These uncertainties raise substantial doubt about the Company’s ability to continue as a going concern. The accompanying condensed consolidated financial statements have been prepared on the basis that the Company will continue to operate as a going concern, which contemplates that the Company will be able to realize assets and settle liabilities and commitments in the normal course of business for the foreseeable future. Accordingly, the accompanying condensed consolidated financial statements do not include any adjustments that may result from the outcome of these uncertainties.
2.Summary of Significant Accounting Policies
Basis of Presentation
The Company’s unaudited condensed consolidated financial statements are prepared in accordance with accounting principles generally accepted in the United States (“GAAP”). The unaudited condensed consolidated financial statements include the accounts of wholly owned subsidiaries, after elimination of intercompany accounts and transactions. The unaudited condensed consolidated financial
7
information presented herein reflects all financial information that, in the opinion of management, is necessary for a fair statement of consolidated financial position, results of operations and cash flows for the periods presented.
The Company’s condensed consolidated financial statements are prepared in accordance with the U.S. Securities and Exchange Commission’s rules for the presentation of interim financial statements, which permit certain disclosures to be condensed or omitted.

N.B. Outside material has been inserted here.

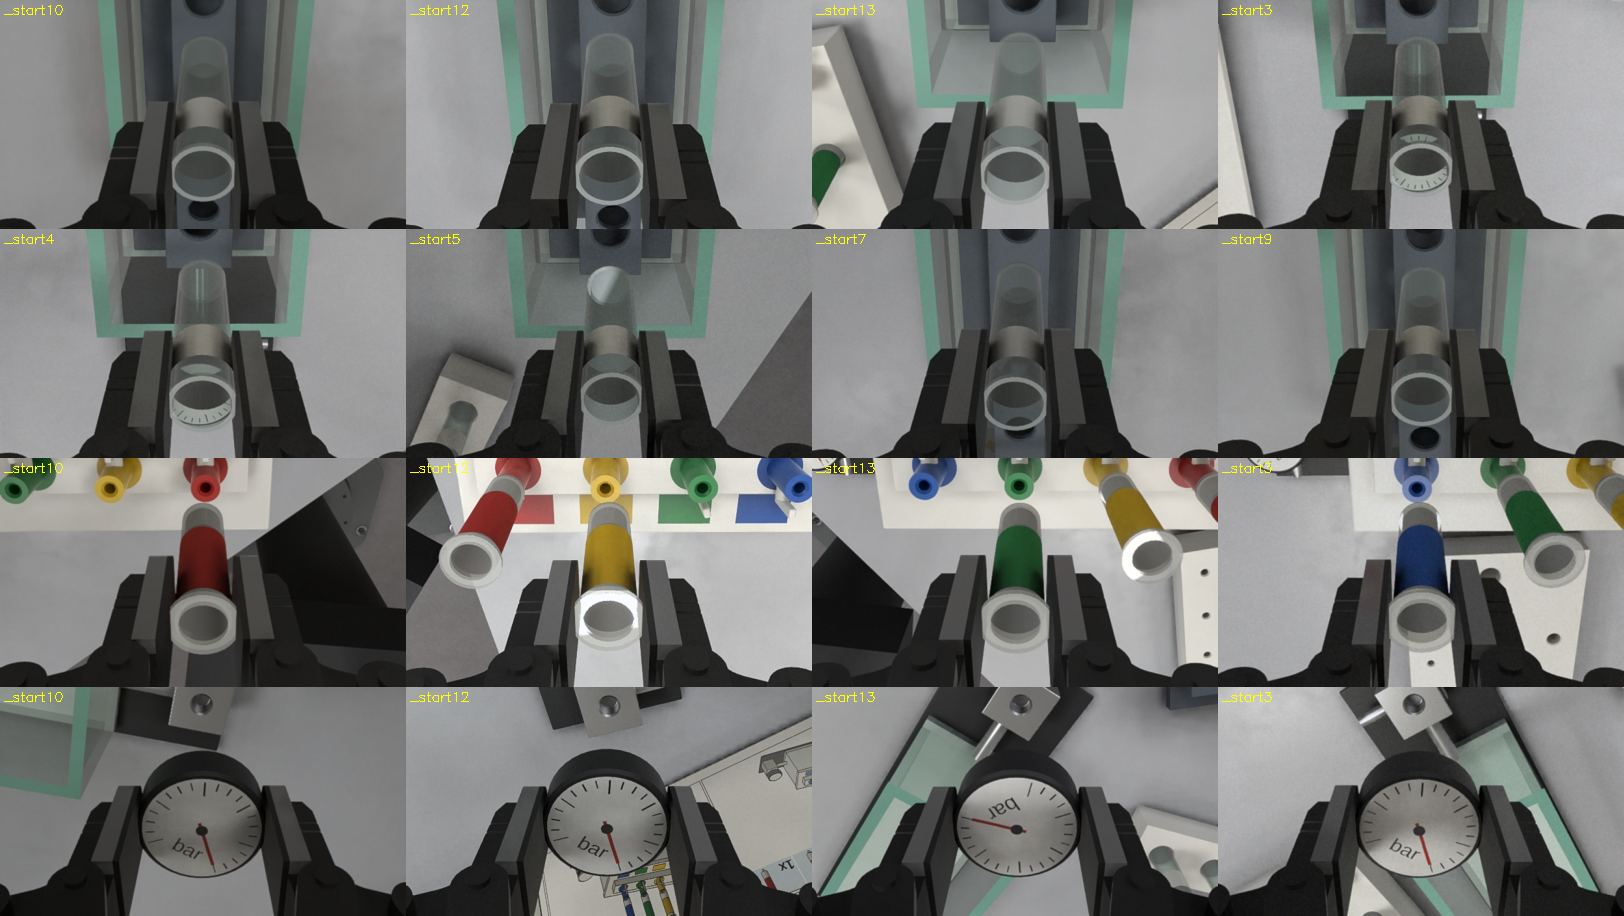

These financial statements should be read in conjunction with the Company’s annual audited financial statements as of and for the year ended December 31, 2022.
In the opinion of management, the accompanying interim financial statements include all normal and recurring adjustments (which consist primarily of accruals, estimates and assumptions that impact the financial statements) considered necessary to present fairly the Company’s financial position as of June 30, 2023, and its results of operations, statement of changes in stockholder’s equity and cash flows for the six months ended June 30, 2023 and 2022. Operating results for the six months ended June 30, 2023, are not necessarily indicative of the results that may be expected for the year ending December 31, 2023. The interim financial statements, presented herein, do not contain the required disclosures under GAAP for annual financial statements. The accompanying unaudited condensed consolidated financial statements should be read in conjunction with the Company’s annual audited financial statements and related notes as of and for the year ended December 31, 2022 included in the Annual Report on Form 10-K filed with the Securities and Exchange Commission (“SEC”) on March 31, 2023, (the “2022 Form 10-K”).
Use of Estimates
The preparation of the Company’s unaudited condensed consolidated financial statements in conformity with GAAP requires management to make estimates and assumptions that affect the reported amounts of assets and liabilities, the disclosure of contingent assets and liabilities at the date of the condensed consolidated financial statements, and the reported amounts of revenue and expenses during the reporting period. Significant estimates and assumptions reflected in these condensed consolidated financial statements include, but are not limited to, assumptions related to the Company’s goodwill and intangible impairment assessment, the valuation of inventory, contingent consideration, short-term debt, determination of incremental borrowing rates, accrual of research and development expenses, and the valuations of stock options and stock warrants. The Company based its estimates on historical experience, known trends and other market-specific or other relevant factors that it believes to be reasonable under the circumstances. On an ongoing basis, management evaluates its estimates when there are changes in circumstances, facts and experience. Changes in estimates are recorded in the period in which they become known. Actual results could differ from those estimates.
Fair Value Measurements
Certain assets and liabilities of the Company are carried at fair value under GAAP. Fair value is defined as the exchange price that would be received for an asset or paid to transfer a liability (an exit price) in the principal or most advantageous market for the asset or liability in an orderly transaction between market participants on the measurement date. Valuation techniques used to measure fair value must maximize the use of observable inputs and minimize the use of unobservable inputs. Financial assets and liabilities carried at fair value are to be classified and disclosed in one of the following three levels of the fair value hierarchy, of which the first two are considered observable and the last is considered unobservable:
• Level 1 — Quoted prices in active markets for identical assets or liabilities.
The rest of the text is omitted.